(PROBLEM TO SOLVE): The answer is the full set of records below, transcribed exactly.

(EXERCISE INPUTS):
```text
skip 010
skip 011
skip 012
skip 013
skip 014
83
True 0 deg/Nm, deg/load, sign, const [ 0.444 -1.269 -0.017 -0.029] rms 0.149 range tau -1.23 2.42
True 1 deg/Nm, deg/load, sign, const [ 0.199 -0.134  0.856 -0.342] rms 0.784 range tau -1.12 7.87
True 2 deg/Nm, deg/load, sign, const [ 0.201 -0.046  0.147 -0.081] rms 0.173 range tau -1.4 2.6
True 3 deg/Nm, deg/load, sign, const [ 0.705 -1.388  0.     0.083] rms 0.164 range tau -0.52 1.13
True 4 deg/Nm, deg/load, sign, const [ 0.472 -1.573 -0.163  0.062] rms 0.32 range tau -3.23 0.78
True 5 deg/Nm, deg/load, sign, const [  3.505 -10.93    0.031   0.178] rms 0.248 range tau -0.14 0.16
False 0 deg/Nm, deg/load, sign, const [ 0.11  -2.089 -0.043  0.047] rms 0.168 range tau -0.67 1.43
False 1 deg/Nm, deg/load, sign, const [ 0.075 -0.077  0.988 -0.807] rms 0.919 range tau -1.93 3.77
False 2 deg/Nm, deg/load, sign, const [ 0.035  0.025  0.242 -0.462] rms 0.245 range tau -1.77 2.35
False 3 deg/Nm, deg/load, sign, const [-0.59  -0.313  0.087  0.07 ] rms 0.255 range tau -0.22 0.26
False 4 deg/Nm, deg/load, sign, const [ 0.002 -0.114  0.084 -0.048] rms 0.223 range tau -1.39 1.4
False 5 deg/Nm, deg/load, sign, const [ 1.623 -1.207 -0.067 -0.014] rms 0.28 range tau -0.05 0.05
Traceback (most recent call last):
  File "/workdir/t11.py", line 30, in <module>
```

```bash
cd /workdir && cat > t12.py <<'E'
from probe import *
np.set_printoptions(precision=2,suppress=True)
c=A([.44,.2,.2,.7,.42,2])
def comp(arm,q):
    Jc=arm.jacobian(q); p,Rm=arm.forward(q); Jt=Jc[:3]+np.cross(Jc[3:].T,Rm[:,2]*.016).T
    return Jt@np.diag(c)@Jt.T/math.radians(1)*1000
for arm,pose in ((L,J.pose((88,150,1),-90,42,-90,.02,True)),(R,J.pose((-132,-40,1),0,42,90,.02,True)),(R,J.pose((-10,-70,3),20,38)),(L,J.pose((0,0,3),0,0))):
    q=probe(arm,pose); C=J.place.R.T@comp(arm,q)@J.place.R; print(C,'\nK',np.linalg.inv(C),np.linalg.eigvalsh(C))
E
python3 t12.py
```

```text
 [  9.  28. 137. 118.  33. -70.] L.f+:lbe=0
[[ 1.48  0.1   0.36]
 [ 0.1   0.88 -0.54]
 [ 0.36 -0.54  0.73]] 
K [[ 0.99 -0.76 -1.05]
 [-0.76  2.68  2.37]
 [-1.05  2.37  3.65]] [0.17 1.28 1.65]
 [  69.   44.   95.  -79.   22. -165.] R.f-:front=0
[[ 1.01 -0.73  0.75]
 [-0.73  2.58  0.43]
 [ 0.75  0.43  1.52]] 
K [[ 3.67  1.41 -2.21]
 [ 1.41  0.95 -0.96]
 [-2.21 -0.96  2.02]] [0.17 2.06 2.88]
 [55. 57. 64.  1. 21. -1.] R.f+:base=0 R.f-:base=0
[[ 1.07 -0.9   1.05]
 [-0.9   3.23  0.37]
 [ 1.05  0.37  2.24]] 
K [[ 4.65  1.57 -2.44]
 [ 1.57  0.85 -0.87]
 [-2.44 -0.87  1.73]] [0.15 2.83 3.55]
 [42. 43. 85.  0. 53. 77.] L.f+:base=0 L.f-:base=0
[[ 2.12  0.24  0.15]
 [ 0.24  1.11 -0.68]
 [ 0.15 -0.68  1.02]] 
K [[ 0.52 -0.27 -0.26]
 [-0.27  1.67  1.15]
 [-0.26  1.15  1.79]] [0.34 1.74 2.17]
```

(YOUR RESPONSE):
```text
skip 010
skip 011
skip 012
skip 013
skip 014
83
True 0 deg/Nm, deg/load, sign, const [ 0.444 -1.269 -0.017 -0.029] rms 0.149 range tau -1.23 2.42
True 1 deg/Nm, deg/load, sign, const [ 0.199 -0.134  0.856 -0.342] rms 0.784 range tau -1.12 7.87
True 2 deg/Nm, deg/load, sign, const [ 0.201 -0.046  0.147 -0.081] rms 0.173 range tau -1.4 2.6
True 3 deg/Nm, deg/load, sign, const [ 0.705 -1.388  0.     0.083] rms 0.164 range tau -0.52 1.13
True 4 deg/Nm, deg/load, sign, const [ 0.472 -1.573 -0.163  0.062] rms 0.32 range tau -3.23 0.78
True 5 deg/Nm, deg/load, sign, const [  3.505 -10.93    0.031   0.178] rms 0.248 range tau -0.14 0.16
False 0 deg/Nm, deg/load, sign, const [ 0.11  -2.089 -0.043  0.047] rms 0.168 range tau -0.67 1.43
False 1 deg/Nm, deg/load, sign, const [ 0.075 -0.077  0.988 -0.807] rms 0.919 range tau -1.93 3.77
False 2 deg/Nm, deg/load, sign, const [ 0.035  0.025  0.242 -0.462] rms 0.245 range tau -1.77 2.35
False 3 deg/Nm, deg/load, sign, const [-0.59  -0.313  0.087  0.07 ] rms 0.255 range tau -0.22 0.26
False 4 deg/Nm, deg/load, sign, const [ 0.002 -0.114  0.084 -0.048] rms 0.223 range tau -1.39 1.4
False 5 deg/Nm, deg/load, sign, const [ 1.623 -1.207 -0.067 -0.014] rms 0.28 range tau -0.05 0.05
Traceback (most recent call last):
  File "/workdir/t11.py", line 30, in <module>
```

```bash
cd /workdir && cat > t12.py <<'E'
from probe import *
np.set_printoptions(precision=2,suppress=True)
c=A([.44,.2,.2,.7,.42,2])
def comp(arm,q):
    Jc=arm.jacobian(q); p,Rm=arm.forward(q); Jt=Jc[:3]+np.cross(Jc[3:].T,Rm[:,2]*.016).T
    return Jt@np.diag(c)@Jt.T/math.radians(1)*1000
for arm,pose in ((L,J.pose((88,150,1),-90,42,-90,.02,True)),(R,J.pose((-132,-40,1),0,42,90,.02,True)),(R,J.pose((-10,-70,3),20,38)),(L,J.pose((0,0,3),0,0))):
    q=probe(arm,pose); C=J.place.R.T@comp(arm,q)@J.place.R; print(C,'\nK',np.linalg.inv(C),np.linalg.eigvalsh(C))
E
python3 t12.py
```

```text
 [  9.  28. 137. 118.  33. -70.] L.f+:lbe=0
[[ 1.48  0.1   0.36]
 [ 0.1   0.88 -0.54]
 [ 0.36 -0.54  0.73]] 
K [[ 0.99 -0.76 -1.05]
 [-0.76  2.68  2.37]
 [-1.05  2.37  3.65]] [0.17 1.28 1.65]
 [  69.   44.   95.  -79.   22. -165.] R.f-:front=0
[[ 1.01 -0.73  0.75]
 [-0.73  2.58  0.43]
 [ 0.75  0.43  1.52]] 
K [[ 3.67  1.41 -2.21]
 [ 1.41  0.95 -0.96]
 [-2.21 -0.96  2.02]] [0.17 2.06 2.88]
 [55. 57. 64.  1. 21. -1.] R.f+:base=0 R.f-:base=0
[[ 1.07 -0.9   1.05]
 [-0.9   3.23  0.37]
 [ 1.05  0.37  2.24]] 
K [[ 4.65  1.57 -2.44]
 [ 1.57  0.85 -0.87]
 [-2.44 -0.87  1.73]] [0.15 2.83 3.55]
 [42. 43. 85.  0. 53. 77.] L.f+:base=0 L.f-:base=0
[[ 2.12  0.24  0.15]
 [ 0.24  1.11 -0.68]
 [ 0.15 -0.68  1.02]] 
K [[ 0.52 -0.27 -0.26]
 [-0.27  1.67  1.15]
 [-0.26  1.15  1.79]] [0.34 1.74 2.17]
```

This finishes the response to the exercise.